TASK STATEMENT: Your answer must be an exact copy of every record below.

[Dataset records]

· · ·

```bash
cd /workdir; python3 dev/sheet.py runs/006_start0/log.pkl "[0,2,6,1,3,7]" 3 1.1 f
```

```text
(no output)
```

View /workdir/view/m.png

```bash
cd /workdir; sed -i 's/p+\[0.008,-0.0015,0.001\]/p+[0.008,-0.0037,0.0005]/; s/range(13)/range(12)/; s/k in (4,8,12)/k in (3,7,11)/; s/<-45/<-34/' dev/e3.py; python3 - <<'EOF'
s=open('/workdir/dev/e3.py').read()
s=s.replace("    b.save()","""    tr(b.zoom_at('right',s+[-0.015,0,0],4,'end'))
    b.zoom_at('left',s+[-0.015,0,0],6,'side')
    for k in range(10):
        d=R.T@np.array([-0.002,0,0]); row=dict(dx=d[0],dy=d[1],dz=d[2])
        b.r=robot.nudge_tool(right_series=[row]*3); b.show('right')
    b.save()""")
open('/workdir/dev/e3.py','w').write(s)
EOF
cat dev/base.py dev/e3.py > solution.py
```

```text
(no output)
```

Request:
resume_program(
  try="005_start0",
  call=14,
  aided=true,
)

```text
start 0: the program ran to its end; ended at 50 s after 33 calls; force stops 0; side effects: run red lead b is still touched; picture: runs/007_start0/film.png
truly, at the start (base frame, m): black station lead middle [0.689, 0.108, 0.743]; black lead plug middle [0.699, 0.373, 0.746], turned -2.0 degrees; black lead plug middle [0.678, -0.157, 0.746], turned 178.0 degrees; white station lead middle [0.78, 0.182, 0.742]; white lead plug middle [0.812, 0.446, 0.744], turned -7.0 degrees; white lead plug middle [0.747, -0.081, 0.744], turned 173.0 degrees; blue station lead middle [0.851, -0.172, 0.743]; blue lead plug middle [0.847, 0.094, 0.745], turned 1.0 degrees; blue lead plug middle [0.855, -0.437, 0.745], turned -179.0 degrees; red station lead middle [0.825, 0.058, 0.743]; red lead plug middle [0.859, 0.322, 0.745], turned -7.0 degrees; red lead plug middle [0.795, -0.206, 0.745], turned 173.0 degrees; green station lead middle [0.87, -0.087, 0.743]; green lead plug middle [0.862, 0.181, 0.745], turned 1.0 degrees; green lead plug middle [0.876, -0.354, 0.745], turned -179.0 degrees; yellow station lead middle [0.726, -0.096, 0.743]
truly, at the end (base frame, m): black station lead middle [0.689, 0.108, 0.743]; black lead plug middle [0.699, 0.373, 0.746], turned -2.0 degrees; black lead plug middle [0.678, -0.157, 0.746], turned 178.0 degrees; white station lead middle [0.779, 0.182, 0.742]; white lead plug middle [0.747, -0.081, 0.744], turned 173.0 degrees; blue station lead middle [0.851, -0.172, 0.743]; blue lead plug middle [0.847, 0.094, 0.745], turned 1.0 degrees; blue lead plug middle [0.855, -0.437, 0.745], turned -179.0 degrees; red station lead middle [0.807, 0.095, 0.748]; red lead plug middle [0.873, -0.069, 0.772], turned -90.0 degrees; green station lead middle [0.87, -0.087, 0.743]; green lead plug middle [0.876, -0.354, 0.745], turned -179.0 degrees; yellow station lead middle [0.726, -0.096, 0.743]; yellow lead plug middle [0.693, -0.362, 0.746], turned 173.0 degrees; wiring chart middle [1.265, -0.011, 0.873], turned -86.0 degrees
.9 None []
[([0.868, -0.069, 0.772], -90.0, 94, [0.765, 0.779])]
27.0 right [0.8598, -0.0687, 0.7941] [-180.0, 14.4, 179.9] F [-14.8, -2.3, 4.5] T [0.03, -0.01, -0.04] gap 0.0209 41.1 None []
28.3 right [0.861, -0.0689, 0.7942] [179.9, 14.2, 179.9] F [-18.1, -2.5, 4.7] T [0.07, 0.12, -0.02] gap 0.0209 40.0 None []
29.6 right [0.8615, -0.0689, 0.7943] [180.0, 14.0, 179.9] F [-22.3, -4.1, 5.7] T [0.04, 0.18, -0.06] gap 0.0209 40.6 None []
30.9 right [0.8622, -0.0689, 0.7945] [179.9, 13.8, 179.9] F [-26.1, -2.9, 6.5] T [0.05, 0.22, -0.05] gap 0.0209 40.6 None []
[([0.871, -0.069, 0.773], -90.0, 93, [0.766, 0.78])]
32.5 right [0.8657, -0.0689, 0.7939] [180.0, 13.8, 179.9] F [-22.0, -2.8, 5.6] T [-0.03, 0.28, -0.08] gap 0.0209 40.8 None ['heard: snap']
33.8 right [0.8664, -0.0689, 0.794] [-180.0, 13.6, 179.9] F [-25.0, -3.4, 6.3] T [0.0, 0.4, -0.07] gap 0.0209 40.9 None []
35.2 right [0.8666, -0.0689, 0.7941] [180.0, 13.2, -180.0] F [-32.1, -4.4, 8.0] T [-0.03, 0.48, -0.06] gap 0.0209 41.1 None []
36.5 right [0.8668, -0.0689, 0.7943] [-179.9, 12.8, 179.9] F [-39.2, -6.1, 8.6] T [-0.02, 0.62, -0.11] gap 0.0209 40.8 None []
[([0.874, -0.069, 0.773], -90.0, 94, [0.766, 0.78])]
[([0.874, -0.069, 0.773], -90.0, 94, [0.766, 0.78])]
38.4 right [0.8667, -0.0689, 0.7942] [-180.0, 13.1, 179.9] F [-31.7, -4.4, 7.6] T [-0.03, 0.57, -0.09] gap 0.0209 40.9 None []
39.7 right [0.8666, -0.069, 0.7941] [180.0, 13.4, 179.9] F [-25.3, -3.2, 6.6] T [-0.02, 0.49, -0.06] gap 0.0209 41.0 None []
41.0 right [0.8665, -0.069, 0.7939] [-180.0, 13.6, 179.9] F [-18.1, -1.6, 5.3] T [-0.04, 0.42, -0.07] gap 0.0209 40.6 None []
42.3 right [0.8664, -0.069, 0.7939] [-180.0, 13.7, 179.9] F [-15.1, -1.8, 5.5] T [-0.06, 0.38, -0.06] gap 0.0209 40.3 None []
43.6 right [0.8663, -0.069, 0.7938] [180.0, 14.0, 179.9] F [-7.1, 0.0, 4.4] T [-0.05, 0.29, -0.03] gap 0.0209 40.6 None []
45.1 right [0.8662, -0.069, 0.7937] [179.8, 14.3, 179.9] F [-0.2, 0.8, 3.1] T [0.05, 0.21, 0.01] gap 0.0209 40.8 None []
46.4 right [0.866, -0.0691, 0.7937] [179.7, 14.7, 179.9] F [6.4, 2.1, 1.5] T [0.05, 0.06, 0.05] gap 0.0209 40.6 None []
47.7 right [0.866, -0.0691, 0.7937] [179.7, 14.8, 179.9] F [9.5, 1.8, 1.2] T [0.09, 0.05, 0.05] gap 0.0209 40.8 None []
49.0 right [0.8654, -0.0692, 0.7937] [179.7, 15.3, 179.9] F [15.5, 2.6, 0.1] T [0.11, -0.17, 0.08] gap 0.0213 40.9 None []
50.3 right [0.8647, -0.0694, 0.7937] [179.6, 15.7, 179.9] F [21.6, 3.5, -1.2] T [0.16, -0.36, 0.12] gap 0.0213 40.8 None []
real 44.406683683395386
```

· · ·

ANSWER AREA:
```bash
cd /workdir; python3 dev/sheet.py runs/006_start0/log.pkl "[0,2,6,1,3,7]" 3 1.1 f
```

```text
(no output)
```

View /workdir/view/m.png

```bash
cd /workdir; sed -i 's/p+\[0.008,-0.0015,0.001\]/p+[0.008,-0.0037,0.0005]/; s/range(13)/range(12)/; s/k in (4,8,12)/k in (3,7,11)/; s/<-45/<-34/' dev/e3.py; python3 - <<'EOF'
s=open('/workdir/dev/e3.py').read()
s=s.replace("    b.save()","""    tr(b.zoom_at('right',s+[-0.015,0,0],4,'end'))
    b.zoom_at('left',s+[-0.015,0,0],6,'side')
    for k in range(10):
        d=R.T@np.array([-0.002,0,0]); row=dict(dx=d[0],dy=d[1],dz=d[2])
        b.r=robot.nudge_tool(right_series=[row]*3); b.show('right')
    b.save()""")
open('/workdir/dev/e3.py','w').write(s)
EOF
cat dev/base.py dev/e3.py > solution.py
```

```text
(no output)
```

Request:
resume_program(
  try="005_start0",
  call=14,
  aided=true,
)

```text
start 0: the program ran to its end; ended at 50 s after 33 calls; force stops 0; side effects: run red lead b is still touched; picture: runs/007_start0/film.png
truly, at the start (base frame, m): black station lead middle [0.689, 0.108, 0.743]; black lead plug middle [0.699, 0.373, 0.746], turned -2.0 degrees; black lead plug middle [0.678, -0.157, 0.746], turned 178.0 degrees; white station lead middle [0.78, 0.182, 0.742]; white lead plug middle [0.812, 0.446, 0.744], turned -7.0 degrees; white lead plug middle [0.747, -0.081, 0.744], turned 173.0 degrees; blue station lead middle [0.851, -0.172, 0.743]; blue lead plug middle [0.847, 0.094, 0.745], turned 1.0 degrees; blue lead plug middle [0.855, -0.437, 0.745], turned -179.0 degrees; red station lead middle [0.825, 0.058, 0.743]; red lead plug middle [0.859, 0.322, 0.745], turned -7.0 degrees; red lead plug middle [0.795, -0.206, 0.745], turned 173.0 degrees; green station lead middle [0.87, -0.087, 0.743]; green lead plug middle [0.862, 0.181, 0.745], turned 1.0 degrees; green lead plug middle [0.876, -0.354, 0.745], turned -179.0 degrees; yellow station lead middle [0.726, -0.096, 0.743]
truly, at the end (base frame, m): black station lead middle [0.689, 0.108, 0.743]; black lead plug middle [0.699, 0.373, 0.746], turned -2.0 degrees; black lead plug middle [0.678, -0.157, 0.746], turned 178.0 degrees; white station lead middle [0.779, 0.182, 0.742]; white lead plug middle [0.747, -0.081, 0.744], turned 173.0 degrees; blue station lead middle [0.851, -0.172, 0.743]; blue lead plug middle [0.847, 0.094, 0.745], turned 1.0 degrees; blue lead plug middle [0.855, -0.437, 0.745], turned -179.0 degrees; red station lead middle [0.807, 0.095, 0.748]; red lead plug middle [0.873, -0.069, 0.772], turned -90.0 degrees; green station lead middle [0.87, -0.087, 0.743]; green lead plug middle [0.876, -0.354, 0.745], turned -179.0 degrees; yellow station lead middle [0.726, -0.096, 0.743]; yellow lead plug middle [0.693, -0.362, 0.746], turned 173.0 degrees; wiring chart middle [1.265, -0.011, 0.873], turned -86.0 degrees
.9 None []
[([0.868, -0.069, 0.772], -90.0, 94, [0.765, 0.779])]
27.0 right [0.8598, -0.0687, 0.7941] [-180.0, 14.4, 179.9] F [-14.8, -2.3, 4.5] T [0.03, -0.01, -0.04] gap 0.0209 41.1 None []
28.3 right [0.861, -0.0689, 0.7942] [179.9, 14.2, 179.9] F [-18.1, -2.5, 4.7] T [0.07, 0.12, -0.02] gap 0.0209 40.0 None []
29.6 right [0.8615, -0.0689, 0.7943] [180.0, 14.0, 179.9] F [-22.3, -4.1, 5.7] T [0.04, 0.18, -0.06] gap 0.0209 40.6 None []
30.9 right [0.8622, -0.0689, 0.7945] [179.9, 13.8, 179.9] F [-26.1, -2.9, 6.5] T [0.05, 0.22, -0.05] gap 0.0209 40.6 None []
[([0.871, -0.069, 0.773], -90.0, 93, [0.766, 0.78])]
32.5 right [0.8657, -0.0689, 0.7939] [180.0, 13.8, 179.9] F [-22.0, -2.8, 5.6] T [-0.03, 0.28, -0.08] gap 0.0209 40.8 None ['heard: snap']
33.8 right [0.8664, -0.0689, 0.794] [-180.0, 13.6, 179.9] F [-25.0, -3.4, 6.3] T [0.0, 0.4, -0.07] gap 0.0209 40.9 None []
35.2 right [0.8666, -0.0689, 0.7941] [180.0, 13.2, -180.0] F [-32.1, -4.4, 8.0] T [-0.03, 0.48, -0.06] gap 0.0209 41.1 None []
36.5 right [0.8668, -0.0689, 0.7943] [-179.9, 12.8, 179.9] F [-39.2, -6.1, 8.6] T [-0.02, 0.62, -0.11] gap 0.0209 40.8 None []
[([0.874, -0.069, 0.773], -90.0, 94, [0.766, 0.78])]
[([0.874, -0.069, 0.773], -90.0, 94, [0.766, 0.78])]
38.4 right [0.8667, -0.0689, 0.7942] [-180.0, 13.1, 179.9] F [-31.7, -4.4, 7.6] T [-0.03, 0.57, -0.09] gap 0.0209 40.9 None []
39.7 right [0.8666, -0.069, 0.7941] [180.0, 13.4, 179.9] F [-25.3, -3.2, 6.6] T [-0.02, 0.49, -0.06] gap 0.0209 41.0 None []
41.0 right [0.8665, -0.069, 0.7939] [-180.0, 13.6, 179.9] F [-18.1, -1.6, 5.3] T [-0.04, 0.42, -0.07] gap 0.0209 40.6 None []
42.3 right [0.8664, -0.069, 0.7939] [-180.0, 13.7, 179.9] F [-15.1, -1.8, 5.5] T [-0.06, 0.38, -0.06] gap 0.0209 40.3 None []
43.6 right [0.8663, -0.069, 0.7938] [180.0, 14.0, 179.9] F [-7.1, 0.0, 4.4] T [-0.05, 0.29, -0.03] gap 0.0209 40.6 None []
45.1 right [0.8662, -0.069, 0.7937] [179.8, 14.3, 179.9] F [-0.2, 0.8, 3.1] T [0.05, 0.21, 0.01] gap 0.0209 40.8 None []
46.4 right [0.866, -0.0691, 0.7937] [179.7, 14.7, 179.9] F [6.4, 2.1, 1.5] T [0.05, 0.06, 0.05] gap 0.0209 40.6 None []
47.7 right [0.866, -0.0691, 0.7937] [179.7, 14.8, 179.9] F [9.5, 1.8, 1.2] T [0.09, 0.05, 0.05] gap 0.0209 40.8 None []
49.0 right [0.8654, -0.0692, 0.7937] [179.7, 15.3, 179.9] F [15.5, 2.6, 0.1] T [0.11, -0.17, 0.08] gap 0.0213 40.9 None []
50.3 right [0.8647, -0.0694, 0.7937] [179.6, 15.7, 179.9] F [21.6, 3.5, -1.2] T [0.16, -0.36, 0.12] gap 0.0213 40.8 None []
real 44.406683683395386
```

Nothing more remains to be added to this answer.